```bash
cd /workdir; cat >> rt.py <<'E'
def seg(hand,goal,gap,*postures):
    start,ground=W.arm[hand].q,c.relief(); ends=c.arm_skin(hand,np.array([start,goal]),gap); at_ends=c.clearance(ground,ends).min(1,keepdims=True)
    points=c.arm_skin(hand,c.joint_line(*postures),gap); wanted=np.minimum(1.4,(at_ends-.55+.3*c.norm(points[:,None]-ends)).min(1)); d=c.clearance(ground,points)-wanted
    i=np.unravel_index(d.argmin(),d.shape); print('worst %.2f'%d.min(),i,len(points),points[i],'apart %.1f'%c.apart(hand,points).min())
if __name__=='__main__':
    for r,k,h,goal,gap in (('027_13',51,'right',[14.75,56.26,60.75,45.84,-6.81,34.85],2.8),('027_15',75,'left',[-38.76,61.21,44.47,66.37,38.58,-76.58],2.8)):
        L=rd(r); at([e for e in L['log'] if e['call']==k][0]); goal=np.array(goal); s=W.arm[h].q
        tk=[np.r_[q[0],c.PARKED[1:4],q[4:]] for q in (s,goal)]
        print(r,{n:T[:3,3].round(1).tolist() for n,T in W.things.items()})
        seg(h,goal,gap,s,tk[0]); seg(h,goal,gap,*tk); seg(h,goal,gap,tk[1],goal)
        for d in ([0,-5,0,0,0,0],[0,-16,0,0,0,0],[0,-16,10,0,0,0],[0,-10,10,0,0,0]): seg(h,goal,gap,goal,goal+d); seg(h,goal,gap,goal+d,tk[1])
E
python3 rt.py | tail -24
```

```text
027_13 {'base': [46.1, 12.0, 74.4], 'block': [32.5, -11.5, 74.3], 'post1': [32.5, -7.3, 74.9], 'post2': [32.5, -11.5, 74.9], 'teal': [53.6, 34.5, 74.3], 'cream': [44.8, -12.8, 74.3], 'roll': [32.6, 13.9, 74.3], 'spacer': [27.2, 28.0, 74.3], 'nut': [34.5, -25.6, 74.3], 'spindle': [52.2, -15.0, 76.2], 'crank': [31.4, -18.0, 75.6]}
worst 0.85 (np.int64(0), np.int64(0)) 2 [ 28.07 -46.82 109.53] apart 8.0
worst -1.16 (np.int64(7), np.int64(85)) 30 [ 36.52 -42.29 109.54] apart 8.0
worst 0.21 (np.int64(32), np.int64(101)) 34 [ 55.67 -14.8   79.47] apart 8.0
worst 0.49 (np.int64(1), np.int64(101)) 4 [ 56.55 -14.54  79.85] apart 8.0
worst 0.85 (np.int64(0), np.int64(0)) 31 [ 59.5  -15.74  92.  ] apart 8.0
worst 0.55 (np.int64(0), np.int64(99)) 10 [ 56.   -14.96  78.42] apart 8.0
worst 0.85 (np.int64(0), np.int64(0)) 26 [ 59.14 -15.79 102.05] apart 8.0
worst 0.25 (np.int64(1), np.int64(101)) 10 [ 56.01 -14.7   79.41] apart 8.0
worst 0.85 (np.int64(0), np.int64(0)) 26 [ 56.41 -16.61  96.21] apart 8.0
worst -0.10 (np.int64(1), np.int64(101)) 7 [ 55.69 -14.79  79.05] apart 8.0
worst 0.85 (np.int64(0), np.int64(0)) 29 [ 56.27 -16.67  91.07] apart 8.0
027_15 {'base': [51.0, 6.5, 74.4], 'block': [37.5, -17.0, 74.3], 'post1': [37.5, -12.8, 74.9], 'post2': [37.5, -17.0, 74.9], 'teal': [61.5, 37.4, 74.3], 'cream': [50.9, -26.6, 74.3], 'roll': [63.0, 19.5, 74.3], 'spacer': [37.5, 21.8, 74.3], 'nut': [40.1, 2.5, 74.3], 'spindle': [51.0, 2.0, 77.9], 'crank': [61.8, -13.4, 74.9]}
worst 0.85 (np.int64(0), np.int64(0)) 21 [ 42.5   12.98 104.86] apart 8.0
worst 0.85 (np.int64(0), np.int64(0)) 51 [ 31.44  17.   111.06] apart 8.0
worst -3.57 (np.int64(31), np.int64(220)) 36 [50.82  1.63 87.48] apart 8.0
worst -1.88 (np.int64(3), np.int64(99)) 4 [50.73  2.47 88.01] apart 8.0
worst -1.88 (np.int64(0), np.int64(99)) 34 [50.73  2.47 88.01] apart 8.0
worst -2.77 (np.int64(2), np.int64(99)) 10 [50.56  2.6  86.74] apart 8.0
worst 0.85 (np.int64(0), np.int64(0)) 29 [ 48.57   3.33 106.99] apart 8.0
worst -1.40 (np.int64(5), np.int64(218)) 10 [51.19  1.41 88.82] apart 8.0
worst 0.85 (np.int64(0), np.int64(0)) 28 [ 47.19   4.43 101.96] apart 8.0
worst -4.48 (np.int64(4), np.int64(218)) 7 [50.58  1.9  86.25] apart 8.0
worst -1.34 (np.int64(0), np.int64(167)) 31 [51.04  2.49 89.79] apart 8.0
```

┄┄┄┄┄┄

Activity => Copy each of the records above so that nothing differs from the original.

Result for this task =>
```bash
cd /workdir; cat >> rt.py <<'E'
def seg(hand,goal,gap,*postures):
    start,ground=W.arm[hand].q,c.relief(); ends=c.arm_skin(hand,np.array([start,goal]),gap); at_ends=c.clearance(ground,ends).min(1,keepdims=True)
    points=c.arm_skin(hand,c.joint_line(*postures),gap); wanted=np.minimum(1.4,(at_ends-.55+.3*c.norm(points[:,None]-ends)).min(1)); d=c.clearance(ground,points)-wanted
    i=np.unravel_index(d.argmin(),d.shape); print('worst %.2f'%d.min(),i,len(points),points[i],'apart %.1f'%c.apart(hand,points).min())
if __name__=='__main__':
    for r,k,h,goal,gap in (('027_13',51,'right',[14.75,56.26,60.75,45.84,-6.81,34.85],2.8),('027_15',75,'left',[-38.76,61.21,44.47,66.37,38.58,-76.58],2.8)):
        L=rd(r); at([e for e in L['log'] if e['call']==k][0]); goal=np.array(goal); s=W.arm[h].q
        tk=[np.r_[q[0],c.PARKED[1:4],q[4:]] for q in (s,goal)]
        print(r,{n:T[:3,3].round(1).tolist() for n,T in W.things.items()})
        seg(h,goal,gap,s,tk[0]); seg(h,goal,gap,*tk); seg(h,goal,gap,tk[1],goal)
        for d in ([0,-5,0,0,0,0],[0,-16,0,0,0,0],[0,-16,10,0,0,0],[0,-10,10,0,0,0]): seg(h,goal,gap,goal,goal+d); seg(h,goal,gap,goal+d,tk[1])
E
python3 rt.py | tail -24
```

```text
027_13 {'base': [46.1, 12.0, 74.4], 'block': [32.5, -11.5, 74.3], 'post1': [32.5, -7.3, 74.9], 'post2': [32.5, -11.5, 74.9], 'teal': [53.6, 34.5, 74.3], 'cream': [44.8, -12.8, 74.3], 'roll': [32.6, 13.9, 74.3], 'spacer': [27.2, 28.0, 74.3], 'nut': [34.5, -25.6, 74.3], 'spindle': [52.2, -15.0, 76.2], 'crank': [31.4, -18.0, 75.6]}
worst 0.85 (np.int64(0), np.int64(0)) 2 [ 28.07 -46.82 109.53] apart 8.0
worst -1.16 (np.int64(7), np.int64(85)) 30 [ 36.52 -42.29 109.54] apart 8.0
worst 0.21 (np.int64(32), np.int64(101)) 34 [ 55.67 -14.8   79.47] apart 8.0
worst 0.49 (np.int64(1), np.int64(101)) 4 [ 56.55 -14.54  79.85] apart 8.0
worst 0.85 (np.int64(0), np.int64(0)) 31 [ 59.5  -15.74  92.  ] apart 8.0
worst 0.55 (np.int64(0), np.int64(99)) 10 [ 56.   -14.96  78.42] apart 8.0
worst 0.85 (np.int64(0), np.int64(0)) 26 [ 59.14 -15.79 102.05] apart 8.0
worst 0.25 (np.int64(1), np.int64(101)) 10 [ 56.01 -14.7   79.41] apart 8.0
worst 0.85 (np.int64(0), np.int64(0)) 26 [ 56.41 -16.61  96.21] apart 8.0
worst -0.10 (np.int64(1), np.int64(101)) 7 [ 55.69 -14.79  79.05] apart 8.0
worst 0.85 (np.int64(0), np.int64(0)) 29 [ 56.27 -16.67  91.07] apart 8.0
027_15 {'base': [51.0, 6.5, 74.4], 'block': [37.5, -17.0, 74.3], 'post1': [37.5, -12.8, 74.9], 'post2': [37.5, -17.0, 74.9], 'teal': [61.5, 37.4, 74.3], 'cream': [50.9, -26.6, 74.3], 'roll': [63.0, 19.5, 74.3], 'spacer': [37.5, 21.8, 74.3], 'nut': [40.1, 2.5, 74.3], 'spindle': [51.0, 2.0, 77.9], 'crank': [61.8, -13.4, 74.9]}
worst 0.85 (np.int64(0), np.int64(0)) 21 [ 42.5   12.98 104.86] apart 8.0
worst 0.85 (np.int64(0), np.int64(0)) 51 [ 31.44  17.   111.06] apart 8.0
worst -3.57 (np.int64(31), np.int64(220)) 36 [50.82  1.63 87.48] apart 8.0
worst -1.88 (np.int64(3), np.int64(99)) 4 [50.73  2.47 88.01] apart 8.0
worst -1.88 (np.int64(0), np.int64(99)) 34 [50.73  2.47 88.01] apart 8.0
worst -2.77 (np.int64(2), np.int64(99)) 10 [50.56  2.6  86.74] apart 8.0
worst 0.85 (np.int64(0), np.int64(0)) 29 [ 48.57   3.33 106.99] apart 8.0
worst -1.40 (np.int64(5), np.int64(218)) 10 [51.19  1.41 88.82] apart 8.0
worst 0.85 (np.int64(0), np.int64(0)) 28 [ 47.19   4.43 101.96] apart 8.0
worst -4.48 (np.int64(4), np.int64(218)) 7 [50.58  1.9  86.25] apart 8.0
worst -1.34 (np.int64(0), np.int64(167)) 31 [51.04  2.49 89.79] apart 8.0
```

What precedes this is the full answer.